Евгений Войскунский: К сожалению, я очень немного прочел. И времени нет, и с годами как-то читаешь медленнее, и с глазами всякие проблемы, ну, в общем-то, мне все-таки 86 лет, но кое-что, конечно, я читал. Что касается афганской войны, то повести Павлова мне кажутся очень интересными, они написаны человеком мыслящим и опытным, так сказать, в изображении военного быта и так далее. Недавно я прочел две вещи бывшего солдата чеченского войны, Захара Прилепина, и мне это тоже понравилось. То есть свидетельства очевидцев, мне кажется, имеют самое первостепенное значение. Конечно, пройдут годы, и об этих войнах будут писать люди, не участвовавшие в этих войнах, и может быть, появятся какие-то новые книги.

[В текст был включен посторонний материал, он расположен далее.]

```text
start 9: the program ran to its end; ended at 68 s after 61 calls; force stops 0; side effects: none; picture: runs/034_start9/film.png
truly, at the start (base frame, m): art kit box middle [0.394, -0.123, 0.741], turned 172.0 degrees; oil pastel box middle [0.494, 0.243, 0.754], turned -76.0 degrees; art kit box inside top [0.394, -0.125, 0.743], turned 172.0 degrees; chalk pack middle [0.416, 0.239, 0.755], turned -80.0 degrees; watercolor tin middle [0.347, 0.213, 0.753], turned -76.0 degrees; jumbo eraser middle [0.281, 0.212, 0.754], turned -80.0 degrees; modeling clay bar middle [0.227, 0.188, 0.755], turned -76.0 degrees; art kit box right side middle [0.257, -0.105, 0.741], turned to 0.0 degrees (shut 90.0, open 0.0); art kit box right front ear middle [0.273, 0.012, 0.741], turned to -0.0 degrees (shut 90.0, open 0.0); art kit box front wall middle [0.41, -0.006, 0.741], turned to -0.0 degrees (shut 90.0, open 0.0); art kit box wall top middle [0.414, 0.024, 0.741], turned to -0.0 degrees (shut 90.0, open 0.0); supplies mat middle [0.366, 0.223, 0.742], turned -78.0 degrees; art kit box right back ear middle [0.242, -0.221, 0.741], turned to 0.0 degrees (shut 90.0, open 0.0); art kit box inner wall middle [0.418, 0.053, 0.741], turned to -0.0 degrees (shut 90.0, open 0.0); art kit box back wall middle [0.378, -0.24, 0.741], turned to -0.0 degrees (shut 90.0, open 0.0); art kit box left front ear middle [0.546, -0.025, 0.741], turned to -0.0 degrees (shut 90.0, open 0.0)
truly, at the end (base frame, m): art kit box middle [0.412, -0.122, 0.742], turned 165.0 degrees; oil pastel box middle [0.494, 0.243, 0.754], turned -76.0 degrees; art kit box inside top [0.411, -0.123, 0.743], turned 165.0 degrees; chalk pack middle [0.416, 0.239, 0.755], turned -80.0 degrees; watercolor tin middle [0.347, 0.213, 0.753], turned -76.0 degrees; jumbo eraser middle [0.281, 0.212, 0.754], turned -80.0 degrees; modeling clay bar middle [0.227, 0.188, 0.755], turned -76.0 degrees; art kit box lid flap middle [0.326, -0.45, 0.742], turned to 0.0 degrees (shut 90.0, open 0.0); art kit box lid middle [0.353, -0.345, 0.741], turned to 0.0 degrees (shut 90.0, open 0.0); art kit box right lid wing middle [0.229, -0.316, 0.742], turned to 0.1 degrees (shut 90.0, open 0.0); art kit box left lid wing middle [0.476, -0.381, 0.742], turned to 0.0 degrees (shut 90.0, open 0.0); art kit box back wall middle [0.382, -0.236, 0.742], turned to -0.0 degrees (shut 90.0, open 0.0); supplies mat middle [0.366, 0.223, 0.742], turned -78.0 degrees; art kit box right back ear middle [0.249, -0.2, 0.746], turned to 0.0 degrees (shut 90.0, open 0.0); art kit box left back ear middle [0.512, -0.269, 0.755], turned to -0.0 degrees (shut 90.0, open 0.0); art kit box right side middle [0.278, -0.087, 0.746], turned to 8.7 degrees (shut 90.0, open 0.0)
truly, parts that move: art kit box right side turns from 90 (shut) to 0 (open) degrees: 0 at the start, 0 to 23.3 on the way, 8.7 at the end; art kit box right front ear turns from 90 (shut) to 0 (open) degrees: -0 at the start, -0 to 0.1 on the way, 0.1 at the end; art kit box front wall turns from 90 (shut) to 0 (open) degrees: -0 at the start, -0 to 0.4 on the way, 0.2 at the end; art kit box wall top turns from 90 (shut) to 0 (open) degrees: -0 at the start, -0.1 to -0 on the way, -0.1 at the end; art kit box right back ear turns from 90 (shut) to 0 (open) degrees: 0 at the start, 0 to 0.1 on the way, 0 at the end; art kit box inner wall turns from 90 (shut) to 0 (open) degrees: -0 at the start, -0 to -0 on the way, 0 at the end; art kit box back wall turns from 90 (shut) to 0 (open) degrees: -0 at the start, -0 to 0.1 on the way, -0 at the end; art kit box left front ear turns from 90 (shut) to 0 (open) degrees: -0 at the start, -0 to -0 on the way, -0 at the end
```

Но надо сказать, что ведь и афганская, и обе чеченских войны были, к сожалению для нас, ветеранов Великой Отечественной, войнами, как бы вам сказать… ну, мы же когда-то делили войны на справедливые и несправедливые. Хотя вы и молоды, но, наверное, помните эти времена. Но эти войны были не совсем справедливые. Я знаю, что вторжение нашей армии в Афганистан состоялось вопреки мнению сведущих людей, которые знали Афганистан и понимали, что такое война в горах, которые помнили печальный опыт англичан, которые проиграли там две или три войны в свое время, и очень возражали против вступления наших войск в Афганистан. Но, так сказать, геронтологическое Политбюро тогдашнее приняло свое решение. Что касается чеченской войны, вы знаете, я даже не буду касаться этой темы, для меня она очень болезненная. Я знаю только, что ребята, которые побывали в Чечне, они вернулись оттуда не то что неадекватные, но, знаете, всполошенные, ушибленные, ударенные этой войной.
Будут написаны, безусловно, об этом книги, я в этом не сомневаюсь. А то, что я читал, кажется мне достаточно интересным.
Фарук Фарда: Вы участвовали в войне, я читал про Сталина много, и я хочу у вас, как у свидетеля всей этой ситуации, спросить, расскажите, пожалуйста, о роли Сталина в победе в этой войне. И почему в России и за границей его обвиняют?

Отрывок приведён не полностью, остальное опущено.